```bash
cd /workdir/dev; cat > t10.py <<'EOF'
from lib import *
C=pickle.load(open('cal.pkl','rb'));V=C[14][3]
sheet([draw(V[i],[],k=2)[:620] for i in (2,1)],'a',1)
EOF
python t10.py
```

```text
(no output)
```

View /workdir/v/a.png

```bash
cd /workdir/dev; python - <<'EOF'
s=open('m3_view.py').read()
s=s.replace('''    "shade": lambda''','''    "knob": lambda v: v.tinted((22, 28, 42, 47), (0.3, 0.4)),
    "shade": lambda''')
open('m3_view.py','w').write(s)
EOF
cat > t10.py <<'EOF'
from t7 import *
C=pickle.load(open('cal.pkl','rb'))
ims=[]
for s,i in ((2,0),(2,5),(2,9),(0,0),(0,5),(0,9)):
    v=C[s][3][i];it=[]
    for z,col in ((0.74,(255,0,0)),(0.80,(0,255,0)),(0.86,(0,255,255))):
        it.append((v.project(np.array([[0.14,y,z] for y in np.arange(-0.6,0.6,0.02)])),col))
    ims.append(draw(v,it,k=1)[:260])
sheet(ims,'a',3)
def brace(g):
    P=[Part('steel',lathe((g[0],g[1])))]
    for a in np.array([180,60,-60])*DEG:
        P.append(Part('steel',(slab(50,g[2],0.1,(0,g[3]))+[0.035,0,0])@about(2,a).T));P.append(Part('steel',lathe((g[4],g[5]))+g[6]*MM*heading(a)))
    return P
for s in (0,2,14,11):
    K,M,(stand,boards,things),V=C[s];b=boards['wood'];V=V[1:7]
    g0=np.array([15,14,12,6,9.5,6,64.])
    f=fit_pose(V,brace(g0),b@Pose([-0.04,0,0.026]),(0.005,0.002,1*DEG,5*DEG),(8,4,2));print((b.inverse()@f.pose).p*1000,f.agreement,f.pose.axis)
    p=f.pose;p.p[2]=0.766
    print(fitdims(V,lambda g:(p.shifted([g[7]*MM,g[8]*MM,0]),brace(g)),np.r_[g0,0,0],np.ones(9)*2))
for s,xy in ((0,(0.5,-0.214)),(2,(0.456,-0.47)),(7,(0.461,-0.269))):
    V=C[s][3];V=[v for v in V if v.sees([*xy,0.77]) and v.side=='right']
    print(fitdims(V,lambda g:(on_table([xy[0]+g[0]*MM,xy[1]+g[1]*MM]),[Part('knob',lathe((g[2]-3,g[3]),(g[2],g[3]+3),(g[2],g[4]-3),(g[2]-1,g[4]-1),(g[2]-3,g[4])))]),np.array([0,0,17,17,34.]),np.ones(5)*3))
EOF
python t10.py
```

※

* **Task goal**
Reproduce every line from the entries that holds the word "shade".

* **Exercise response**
s=s.replace('''    "shade": lambda''','''    "knob": lambda v: v.tinted((22, 28, 42, 47), (0.3, 0.4)),
    "shade": lambda''')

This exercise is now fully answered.